6 min readLiganx team

EGFR C797S: the mutation behind osimertinib resistance

C797S is the mutation that breaks osimertinib's covalent bond. Here's the mechanism, why allelic context decides treatment, and the fourth-generation inhibitors chasing it.

Osimertinib works because it forms a covalent bond to a single cysteine in the EGFR kinase domain: Cys797. Mutate that cysteine to serine and the warhead has nothing to hook onto. That is C797S, the on-target resistance mutation that ends third-generation EGFR therapy for a meaningful slice of patients, and the reason a fourth generation of inhibitors exists at all.

The covalent bond C797S abolishes

Osimertinib carries an acrylamide warhead that undergoes Michael addition with the thiol of Cys797, sitting at the lip of the ATP pocket. That covalent tether is what gives the drug its durable, mutant-selective inhibition.
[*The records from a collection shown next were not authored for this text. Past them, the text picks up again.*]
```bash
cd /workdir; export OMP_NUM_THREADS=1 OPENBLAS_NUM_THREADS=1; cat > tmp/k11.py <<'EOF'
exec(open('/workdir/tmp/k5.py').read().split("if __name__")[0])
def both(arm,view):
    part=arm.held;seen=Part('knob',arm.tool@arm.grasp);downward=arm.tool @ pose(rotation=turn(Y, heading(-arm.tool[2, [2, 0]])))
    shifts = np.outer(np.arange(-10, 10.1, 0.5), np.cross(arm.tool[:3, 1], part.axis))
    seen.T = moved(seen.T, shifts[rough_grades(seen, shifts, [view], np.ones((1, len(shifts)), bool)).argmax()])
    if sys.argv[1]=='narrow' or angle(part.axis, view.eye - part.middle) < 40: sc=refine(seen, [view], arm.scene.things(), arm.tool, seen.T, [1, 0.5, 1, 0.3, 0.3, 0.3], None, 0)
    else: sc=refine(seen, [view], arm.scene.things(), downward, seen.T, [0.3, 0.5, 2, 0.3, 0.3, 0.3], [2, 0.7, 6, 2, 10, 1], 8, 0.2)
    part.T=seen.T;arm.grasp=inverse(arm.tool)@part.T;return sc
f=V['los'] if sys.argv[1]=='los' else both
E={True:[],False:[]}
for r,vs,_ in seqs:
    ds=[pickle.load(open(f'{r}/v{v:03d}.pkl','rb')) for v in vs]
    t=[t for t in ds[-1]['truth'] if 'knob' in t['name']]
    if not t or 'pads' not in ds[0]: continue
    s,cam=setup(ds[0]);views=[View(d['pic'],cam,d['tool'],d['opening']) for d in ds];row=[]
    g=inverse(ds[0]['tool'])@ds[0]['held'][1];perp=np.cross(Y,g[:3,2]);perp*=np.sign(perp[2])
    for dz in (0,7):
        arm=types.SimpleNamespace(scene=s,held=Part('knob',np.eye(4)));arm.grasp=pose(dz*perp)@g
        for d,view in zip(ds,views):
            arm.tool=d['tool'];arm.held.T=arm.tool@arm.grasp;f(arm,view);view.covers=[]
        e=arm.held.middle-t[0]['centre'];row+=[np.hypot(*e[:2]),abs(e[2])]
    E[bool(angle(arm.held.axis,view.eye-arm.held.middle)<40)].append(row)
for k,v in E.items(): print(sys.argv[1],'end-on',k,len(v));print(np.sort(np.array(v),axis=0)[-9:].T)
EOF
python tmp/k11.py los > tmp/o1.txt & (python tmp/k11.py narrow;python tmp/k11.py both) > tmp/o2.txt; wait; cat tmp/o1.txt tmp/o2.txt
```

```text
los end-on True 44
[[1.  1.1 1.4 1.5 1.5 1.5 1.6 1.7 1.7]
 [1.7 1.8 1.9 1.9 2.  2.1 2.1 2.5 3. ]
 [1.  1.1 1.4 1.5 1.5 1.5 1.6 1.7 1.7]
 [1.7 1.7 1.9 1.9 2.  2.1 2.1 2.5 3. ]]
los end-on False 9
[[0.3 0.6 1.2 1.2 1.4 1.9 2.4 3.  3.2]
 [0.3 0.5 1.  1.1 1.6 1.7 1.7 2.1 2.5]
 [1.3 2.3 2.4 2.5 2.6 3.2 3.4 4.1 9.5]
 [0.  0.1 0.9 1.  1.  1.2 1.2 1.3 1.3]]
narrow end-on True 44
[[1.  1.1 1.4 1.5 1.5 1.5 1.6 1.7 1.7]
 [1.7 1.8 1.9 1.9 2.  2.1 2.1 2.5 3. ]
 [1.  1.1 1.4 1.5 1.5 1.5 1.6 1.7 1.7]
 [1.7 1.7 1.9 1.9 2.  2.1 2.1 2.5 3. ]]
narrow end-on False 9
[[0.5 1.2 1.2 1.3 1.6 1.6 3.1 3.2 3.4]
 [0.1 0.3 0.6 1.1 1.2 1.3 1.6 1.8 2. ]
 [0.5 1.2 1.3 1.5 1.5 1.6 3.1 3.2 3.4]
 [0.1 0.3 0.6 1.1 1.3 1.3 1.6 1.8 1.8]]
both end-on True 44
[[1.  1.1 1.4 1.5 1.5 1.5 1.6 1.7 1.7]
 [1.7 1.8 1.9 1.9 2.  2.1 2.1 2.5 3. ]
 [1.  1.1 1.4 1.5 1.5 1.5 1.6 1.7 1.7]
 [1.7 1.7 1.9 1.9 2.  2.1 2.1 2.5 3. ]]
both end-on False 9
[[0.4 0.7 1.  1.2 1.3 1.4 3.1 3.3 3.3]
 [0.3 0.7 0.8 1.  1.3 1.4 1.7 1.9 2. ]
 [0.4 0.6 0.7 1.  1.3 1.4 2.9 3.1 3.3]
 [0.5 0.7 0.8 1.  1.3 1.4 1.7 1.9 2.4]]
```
Substituting serine for cysteine removes the reactive thiol, so no covalent bond forms and the drug's residence time collapses to whatever its weak reversible affinity provides, which is not enough.

C797S shows up in roughly 10 to 20% of patients progressing on second-line osimertinib (those who had T790M first) and about 6 to 12% of patients progressing on first-line osimertinib. It was first characterized by Thress and colleagues in 2015, almost as soon as the drug entered wide use.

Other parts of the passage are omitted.